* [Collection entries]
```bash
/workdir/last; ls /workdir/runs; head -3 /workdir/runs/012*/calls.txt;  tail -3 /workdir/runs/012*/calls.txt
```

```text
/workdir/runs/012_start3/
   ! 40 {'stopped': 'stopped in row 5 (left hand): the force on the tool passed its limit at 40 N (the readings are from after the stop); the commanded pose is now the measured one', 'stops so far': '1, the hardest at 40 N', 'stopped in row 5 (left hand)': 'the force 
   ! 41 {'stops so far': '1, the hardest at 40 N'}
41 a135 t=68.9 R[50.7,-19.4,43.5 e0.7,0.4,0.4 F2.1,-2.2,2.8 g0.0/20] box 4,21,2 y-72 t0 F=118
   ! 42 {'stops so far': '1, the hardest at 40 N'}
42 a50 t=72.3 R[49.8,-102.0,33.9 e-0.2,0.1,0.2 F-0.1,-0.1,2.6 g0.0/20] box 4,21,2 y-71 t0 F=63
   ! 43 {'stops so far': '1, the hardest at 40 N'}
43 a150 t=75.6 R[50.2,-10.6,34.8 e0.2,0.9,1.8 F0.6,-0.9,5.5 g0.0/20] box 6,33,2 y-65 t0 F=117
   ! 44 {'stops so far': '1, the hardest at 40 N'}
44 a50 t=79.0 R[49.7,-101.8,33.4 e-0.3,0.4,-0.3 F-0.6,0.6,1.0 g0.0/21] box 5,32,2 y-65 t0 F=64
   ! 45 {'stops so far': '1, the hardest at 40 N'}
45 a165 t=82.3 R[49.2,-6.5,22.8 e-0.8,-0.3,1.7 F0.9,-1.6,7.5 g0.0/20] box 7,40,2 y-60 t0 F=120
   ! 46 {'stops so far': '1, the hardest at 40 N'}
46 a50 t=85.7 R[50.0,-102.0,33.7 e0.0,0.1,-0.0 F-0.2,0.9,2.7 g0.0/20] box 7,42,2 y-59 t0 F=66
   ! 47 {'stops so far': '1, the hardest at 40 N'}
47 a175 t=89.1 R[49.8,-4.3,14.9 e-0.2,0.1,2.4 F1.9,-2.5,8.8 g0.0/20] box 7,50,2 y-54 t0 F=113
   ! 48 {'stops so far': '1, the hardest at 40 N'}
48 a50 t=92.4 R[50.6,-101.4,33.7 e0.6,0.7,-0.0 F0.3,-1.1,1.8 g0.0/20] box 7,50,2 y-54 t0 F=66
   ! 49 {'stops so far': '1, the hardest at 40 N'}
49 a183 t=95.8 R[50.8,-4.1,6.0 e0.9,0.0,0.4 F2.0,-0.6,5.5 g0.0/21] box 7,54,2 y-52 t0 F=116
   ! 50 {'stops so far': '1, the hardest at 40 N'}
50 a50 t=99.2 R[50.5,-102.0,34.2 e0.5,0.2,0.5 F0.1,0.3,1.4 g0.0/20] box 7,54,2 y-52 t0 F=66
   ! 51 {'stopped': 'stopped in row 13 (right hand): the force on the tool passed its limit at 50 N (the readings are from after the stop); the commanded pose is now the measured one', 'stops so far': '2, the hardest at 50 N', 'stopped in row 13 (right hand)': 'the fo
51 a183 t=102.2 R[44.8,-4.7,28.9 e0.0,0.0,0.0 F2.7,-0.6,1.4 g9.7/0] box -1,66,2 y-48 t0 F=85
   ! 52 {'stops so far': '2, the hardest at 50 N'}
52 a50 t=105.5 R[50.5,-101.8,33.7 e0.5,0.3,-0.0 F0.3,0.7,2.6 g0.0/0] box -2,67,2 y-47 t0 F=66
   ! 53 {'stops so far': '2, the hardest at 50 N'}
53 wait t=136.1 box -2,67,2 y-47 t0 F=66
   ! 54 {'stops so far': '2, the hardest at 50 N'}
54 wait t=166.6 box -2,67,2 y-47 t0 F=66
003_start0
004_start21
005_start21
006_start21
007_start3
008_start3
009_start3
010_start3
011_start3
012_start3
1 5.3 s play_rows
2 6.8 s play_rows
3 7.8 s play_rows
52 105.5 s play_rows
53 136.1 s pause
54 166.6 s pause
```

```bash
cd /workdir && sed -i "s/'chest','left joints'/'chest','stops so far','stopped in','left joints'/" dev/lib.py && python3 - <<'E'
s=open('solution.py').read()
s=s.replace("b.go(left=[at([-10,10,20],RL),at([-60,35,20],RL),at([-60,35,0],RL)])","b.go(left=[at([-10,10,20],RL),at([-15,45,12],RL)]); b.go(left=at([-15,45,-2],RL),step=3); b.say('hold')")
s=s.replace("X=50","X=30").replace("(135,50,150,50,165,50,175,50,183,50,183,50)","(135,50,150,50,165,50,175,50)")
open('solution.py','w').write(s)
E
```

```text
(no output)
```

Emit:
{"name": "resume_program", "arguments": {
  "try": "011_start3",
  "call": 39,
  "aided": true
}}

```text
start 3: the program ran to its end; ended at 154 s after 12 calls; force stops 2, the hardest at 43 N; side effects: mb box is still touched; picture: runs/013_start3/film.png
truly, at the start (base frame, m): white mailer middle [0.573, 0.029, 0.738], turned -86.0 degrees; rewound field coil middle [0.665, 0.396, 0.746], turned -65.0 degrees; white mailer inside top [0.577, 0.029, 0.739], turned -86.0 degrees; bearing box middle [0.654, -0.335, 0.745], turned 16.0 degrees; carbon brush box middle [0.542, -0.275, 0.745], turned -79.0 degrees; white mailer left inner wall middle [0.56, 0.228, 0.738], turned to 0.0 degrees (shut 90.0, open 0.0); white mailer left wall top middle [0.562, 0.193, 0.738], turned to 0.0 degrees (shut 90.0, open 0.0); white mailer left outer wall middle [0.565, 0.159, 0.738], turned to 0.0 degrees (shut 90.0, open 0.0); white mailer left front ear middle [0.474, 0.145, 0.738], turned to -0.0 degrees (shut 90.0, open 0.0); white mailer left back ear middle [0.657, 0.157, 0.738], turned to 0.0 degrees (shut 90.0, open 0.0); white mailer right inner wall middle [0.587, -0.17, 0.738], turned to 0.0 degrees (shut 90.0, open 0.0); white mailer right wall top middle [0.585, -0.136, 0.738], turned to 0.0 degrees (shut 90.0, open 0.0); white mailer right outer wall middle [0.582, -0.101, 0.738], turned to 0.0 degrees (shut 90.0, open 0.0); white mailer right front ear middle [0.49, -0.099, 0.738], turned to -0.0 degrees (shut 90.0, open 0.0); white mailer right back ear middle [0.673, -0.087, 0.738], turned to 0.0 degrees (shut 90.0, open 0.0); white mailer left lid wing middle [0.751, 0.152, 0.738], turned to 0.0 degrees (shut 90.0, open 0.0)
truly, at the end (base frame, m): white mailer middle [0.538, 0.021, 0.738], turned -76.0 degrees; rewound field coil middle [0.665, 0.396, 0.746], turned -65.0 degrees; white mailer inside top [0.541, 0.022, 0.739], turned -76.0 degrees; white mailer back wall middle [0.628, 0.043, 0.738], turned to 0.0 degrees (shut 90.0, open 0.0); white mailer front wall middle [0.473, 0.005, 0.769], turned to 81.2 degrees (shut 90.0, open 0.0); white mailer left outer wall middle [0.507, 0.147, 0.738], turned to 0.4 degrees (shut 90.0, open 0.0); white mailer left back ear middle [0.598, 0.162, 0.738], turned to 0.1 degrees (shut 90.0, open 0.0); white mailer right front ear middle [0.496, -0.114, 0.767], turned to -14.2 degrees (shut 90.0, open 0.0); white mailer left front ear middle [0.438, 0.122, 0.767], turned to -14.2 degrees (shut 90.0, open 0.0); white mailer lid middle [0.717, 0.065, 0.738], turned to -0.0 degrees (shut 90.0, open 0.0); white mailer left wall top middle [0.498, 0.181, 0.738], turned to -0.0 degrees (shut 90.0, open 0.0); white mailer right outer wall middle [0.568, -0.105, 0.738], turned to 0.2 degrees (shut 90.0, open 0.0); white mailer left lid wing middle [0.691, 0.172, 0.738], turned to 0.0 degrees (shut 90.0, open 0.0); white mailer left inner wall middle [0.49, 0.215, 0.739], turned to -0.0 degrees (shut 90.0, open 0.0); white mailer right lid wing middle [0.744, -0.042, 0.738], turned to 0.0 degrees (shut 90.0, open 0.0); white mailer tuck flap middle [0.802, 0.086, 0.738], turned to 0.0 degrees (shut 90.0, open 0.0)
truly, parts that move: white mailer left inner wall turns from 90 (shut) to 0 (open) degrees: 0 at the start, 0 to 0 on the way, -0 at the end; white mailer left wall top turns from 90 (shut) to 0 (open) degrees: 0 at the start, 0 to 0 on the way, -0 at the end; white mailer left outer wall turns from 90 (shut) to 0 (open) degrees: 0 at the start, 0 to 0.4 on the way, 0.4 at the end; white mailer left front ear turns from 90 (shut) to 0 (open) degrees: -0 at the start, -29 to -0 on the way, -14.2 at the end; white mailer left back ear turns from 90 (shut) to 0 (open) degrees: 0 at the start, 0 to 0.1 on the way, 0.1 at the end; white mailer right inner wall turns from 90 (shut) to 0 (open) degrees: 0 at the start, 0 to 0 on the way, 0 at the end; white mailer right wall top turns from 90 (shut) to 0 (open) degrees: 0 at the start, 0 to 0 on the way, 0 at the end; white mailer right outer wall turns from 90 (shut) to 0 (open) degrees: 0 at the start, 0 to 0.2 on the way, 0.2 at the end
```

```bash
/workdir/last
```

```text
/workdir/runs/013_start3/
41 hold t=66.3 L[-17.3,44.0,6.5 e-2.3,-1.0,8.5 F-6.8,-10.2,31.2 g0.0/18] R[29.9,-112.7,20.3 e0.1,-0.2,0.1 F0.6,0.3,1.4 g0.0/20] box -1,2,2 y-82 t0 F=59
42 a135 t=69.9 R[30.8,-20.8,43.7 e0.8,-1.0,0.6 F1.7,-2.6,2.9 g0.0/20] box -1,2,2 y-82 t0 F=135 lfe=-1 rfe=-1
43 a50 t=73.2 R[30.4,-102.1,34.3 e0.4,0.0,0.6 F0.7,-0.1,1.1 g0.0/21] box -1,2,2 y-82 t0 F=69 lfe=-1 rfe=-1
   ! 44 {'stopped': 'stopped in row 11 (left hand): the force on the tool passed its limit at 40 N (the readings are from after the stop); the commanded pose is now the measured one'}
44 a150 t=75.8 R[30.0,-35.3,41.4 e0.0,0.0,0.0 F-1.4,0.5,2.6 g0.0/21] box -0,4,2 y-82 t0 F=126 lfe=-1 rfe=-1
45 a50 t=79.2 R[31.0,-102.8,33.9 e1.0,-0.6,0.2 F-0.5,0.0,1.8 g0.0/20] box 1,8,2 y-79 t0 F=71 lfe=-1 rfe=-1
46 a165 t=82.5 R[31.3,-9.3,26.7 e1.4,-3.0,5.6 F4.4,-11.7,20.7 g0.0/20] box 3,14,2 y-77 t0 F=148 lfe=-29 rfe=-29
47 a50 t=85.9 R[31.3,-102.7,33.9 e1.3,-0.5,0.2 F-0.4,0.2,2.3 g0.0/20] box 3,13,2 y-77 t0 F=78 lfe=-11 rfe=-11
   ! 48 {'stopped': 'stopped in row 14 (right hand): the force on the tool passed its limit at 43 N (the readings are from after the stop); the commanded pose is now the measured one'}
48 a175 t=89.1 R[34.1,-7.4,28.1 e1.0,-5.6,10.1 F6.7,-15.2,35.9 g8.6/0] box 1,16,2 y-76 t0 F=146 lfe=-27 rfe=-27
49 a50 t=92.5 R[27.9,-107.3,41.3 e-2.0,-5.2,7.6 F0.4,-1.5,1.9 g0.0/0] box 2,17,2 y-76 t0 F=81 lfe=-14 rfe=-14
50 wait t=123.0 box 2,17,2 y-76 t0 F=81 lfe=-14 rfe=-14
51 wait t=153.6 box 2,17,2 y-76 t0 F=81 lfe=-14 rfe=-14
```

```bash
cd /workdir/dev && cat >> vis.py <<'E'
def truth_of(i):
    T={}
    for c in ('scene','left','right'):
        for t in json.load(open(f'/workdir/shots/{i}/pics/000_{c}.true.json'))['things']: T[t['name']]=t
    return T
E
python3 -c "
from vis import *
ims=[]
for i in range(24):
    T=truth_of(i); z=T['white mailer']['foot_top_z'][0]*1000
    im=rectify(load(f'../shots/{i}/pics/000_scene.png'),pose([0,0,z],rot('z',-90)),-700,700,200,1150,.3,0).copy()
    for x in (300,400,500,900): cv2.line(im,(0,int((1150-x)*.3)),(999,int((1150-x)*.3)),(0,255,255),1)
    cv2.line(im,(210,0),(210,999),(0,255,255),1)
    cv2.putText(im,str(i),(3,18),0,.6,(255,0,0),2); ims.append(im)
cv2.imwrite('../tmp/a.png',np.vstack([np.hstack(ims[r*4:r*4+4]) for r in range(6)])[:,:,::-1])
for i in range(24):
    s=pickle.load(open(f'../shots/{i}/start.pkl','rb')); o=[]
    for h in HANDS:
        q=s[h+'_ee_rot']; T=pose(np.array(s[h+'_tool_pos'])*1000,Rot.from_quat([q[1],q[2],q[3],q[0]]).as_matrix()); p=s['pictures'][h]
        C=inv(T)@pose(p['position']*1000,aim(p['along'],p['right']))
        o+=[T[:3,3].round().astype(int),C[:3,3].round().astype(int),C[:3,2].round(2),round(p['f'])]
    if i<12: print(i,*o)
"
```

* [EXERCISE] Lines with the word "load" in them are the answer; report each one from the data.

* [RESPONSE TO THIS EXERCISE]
        for t in json.load(open(f'/workdir/shots/{i}/pics/000_{c}.true.json'))['things']: T[t['name']]=t
    im=rectify(load(f'../shots/{i}/pics/000_scene.png'),pose([0,0,z],rot('z',-90)),-700,700,200,1150,.3,0).copy()
    s=pickle.load(open(f'../shots/{i}/start.pkl','rb')); o=[]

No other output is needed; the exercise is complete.